Throughout the 2008 presidential campaign, signs barring the slogan "Country First" were seen from the Republican convention to rallies all over America.

Was this just a slogan, or did its standard bearers really mean it?

In the days since the election, there is reason to doubt the sincerity of some who so boldly proclaimed the slogan.

We are hearing from some of them - in blogs, on talk radio and even in the very same "mainstream media" they so frequently malign - that honor and respect for work is tantamount to socialism.

We are hearing from some of them, that a return to adherence to the Constitution is weakness.

We are hearing from them, that the democratic process of Nov. 4, in which a record number of Americans exercised their right to vote, was merely an exercise in "black parochialism" and "white guilt."

Is this "Country First?" We see them cling to and praise the misery and failures of the past eight years as if it was endowed to America by divine intervention.

We hear them continue to rattle the sabers of a senseless war, when even those we are alleged to have gone off to defend are demanding our departure.

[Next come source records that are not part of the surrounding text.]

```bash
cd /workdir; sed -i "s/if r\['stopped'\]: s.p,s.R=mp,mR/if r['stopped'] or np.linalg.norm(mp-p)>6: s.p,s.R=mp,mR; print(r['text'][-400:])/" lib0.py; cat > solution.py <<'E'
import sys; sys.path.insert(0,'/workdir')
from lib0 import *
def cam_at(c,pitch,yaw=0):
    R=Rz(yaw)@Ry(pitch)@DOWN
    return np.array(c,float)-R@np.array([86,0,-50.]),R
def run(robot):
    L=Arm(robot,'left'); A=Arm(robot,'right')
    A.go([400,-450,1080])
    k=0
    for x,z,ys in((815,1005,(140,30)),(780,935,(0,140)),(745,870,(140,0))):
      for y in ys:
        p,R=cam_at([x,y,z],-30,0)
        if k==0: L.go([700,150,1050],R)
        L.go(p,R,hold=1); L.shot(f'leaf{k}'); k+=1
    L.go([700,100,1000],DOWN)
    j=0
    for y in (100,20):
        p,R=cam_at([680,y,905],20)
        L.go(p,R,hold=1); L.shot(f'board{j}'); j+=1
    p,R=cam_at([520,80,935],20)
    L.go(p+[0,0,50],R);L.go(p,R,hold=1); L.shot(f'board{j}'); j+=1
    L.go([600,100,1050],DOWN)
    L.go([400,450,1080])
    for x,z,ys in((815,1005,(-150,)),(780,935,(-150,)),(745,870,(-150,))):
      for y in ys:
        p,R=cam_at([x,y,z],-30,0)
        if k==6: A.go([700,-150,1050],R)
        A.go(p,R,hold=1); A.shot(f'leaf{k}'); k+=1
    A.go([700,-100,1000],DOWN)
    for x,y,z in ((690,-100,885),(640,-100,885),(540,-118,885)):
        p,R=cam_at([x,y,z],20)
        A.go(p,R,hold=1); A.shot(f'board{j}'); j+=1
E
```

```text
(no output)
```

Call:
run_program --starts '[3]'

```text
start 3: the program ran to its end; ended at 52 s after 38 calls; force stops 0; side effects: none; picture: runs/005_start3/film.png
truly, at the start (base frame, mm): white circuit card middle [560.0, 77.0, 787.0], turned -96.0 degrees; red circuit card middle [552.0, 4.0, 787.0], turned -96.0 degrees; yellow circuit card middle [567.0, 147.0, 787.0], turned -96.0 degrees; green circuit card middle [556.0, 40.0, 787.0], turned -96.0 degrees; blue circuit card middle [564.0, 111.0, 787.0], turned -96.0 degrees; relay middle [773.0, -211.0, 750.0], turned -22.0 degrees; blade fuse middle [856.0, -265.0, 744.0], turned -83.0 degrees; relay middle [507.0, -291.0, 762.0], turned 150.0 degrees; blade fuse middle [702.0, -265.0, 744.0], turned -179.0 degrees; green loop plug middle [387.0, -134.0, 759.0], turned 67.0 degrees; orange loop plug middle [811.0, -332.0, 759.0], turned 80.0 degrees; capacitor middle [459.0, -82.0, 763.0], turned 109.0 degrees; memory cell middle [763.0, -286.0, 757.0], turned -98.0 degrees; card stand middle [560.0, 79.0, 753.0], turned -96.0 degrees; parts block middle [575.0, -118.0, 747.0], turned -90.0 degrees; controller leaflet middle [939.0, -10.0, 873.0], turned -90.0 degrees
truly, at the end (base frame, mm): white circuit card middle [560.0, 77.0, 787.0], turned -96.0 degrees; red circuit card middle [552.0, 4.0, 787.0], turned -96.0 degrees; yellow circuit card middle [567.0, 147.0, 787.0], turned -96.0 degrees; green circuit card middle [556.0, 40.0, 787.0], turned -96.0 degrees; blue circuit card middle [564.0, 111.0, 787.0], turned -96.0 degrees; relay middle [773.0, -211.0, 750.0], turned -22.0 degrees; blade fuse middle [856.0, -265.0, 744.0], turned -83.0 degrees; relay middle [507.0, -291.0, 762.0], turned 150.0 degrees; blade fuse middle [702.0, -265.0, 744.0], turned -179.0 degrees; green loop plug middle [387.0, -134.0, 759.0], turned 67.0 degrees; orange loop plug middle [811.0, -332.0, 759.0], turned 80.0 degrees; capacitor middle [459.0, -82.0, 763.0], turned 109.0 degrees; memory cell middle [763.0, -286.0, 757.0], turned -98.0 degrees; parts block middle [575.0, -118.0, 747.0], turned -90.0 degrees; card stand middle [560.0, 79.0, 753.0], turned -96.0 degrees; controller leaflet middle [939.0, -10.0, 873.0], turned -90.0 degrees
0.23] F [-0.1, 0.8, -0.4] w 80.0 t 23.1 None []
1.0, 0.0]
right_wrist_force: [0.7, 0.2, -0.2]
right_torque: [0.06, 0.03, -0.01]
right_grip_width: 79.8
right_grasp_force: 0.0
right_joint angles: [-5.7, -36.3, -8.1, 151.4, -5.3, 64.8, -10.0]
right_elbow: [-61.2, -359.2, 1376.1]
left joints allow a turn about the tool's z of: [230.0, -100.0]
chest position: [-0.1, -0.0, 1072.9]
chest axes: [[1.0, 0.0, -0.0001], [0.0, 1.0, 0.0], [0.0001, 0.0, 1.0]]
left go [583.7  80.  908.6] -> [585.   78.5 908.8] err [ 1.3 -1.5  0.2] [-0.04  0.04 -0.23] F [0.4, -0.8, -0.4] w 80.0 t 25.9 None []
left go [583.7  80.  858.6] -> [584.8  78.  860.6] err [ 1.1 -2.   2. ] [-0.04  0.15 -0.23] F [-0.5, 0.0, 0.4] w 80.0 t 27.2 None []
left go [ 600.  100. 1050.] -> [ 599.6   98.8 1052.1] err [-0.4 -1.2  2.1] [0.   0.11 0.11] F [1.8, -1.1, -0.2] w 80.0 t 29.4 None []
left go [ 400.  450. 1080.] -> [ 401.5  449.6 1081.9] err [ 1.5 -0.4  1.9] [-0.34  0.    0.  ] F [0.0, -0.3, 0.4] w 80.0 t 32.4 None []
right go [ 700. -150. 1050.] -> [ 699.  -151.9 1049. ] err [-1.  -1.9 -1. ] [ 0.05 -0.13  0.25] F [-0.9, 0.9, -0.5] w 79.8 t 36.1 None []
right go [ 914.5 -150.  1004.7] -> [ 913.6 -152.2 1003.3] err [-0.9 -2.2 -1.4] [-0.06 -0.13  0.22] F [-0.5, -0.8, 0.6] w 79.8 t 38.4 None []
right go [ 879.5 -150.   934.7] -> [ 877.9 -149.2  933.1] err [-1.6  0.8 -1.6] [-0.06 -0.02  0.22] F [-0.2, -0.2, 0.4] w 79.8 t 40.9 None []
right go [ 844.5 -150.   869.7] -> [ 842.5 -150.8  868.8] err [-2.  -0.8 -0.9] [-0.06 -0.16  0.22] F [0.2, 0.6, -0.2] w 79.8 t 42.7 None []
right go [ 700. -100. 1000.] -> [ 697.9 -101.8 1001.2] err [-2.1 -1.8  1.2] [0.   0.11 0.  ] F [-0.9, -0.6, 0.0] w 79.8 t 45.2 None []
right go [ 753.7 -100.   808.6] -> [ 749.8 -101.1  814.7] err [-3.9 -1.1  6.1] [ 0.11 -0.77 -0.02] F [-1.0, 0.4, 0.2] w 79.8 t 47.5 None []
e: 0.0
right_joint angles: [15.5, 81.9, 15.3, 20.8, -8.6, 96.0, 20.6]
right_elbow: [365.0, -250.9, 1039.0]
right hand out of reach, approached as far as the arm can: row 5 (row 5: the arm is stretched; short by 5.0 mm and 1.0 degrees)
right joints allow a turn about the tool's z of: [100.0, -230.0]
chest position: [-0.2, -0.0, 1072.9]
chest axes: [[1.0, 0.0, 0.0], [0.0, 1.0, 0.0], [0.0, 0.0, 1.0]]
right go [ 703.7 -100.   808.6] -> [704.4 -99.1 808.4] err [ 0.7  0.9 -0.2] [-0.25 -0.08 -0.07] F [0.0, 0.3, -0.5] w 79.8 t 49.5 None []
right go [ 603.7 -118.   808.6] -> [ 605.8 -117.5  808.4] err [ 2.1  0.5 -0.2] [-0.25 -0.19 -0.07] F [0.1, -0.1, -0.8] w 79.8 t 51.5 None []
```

We hear them scoff at the proclamation that we will correct the errors which led to the greatest economic failure since the Great Depression, as if in America, a land which has never regarded failure as an option, failure is somehow inevitable, even honorable.

Is this "Country First?" I think not. There is, however, time for redemption.

Those who so boldly proclaimed that "Country First" was their credo can begin to respect the majority of their fellow citizens who spoke loud and clear on Nov. 4, give the benefit of the doubt to the man they chose as president, and give the path that is being laid out a chance to succeed.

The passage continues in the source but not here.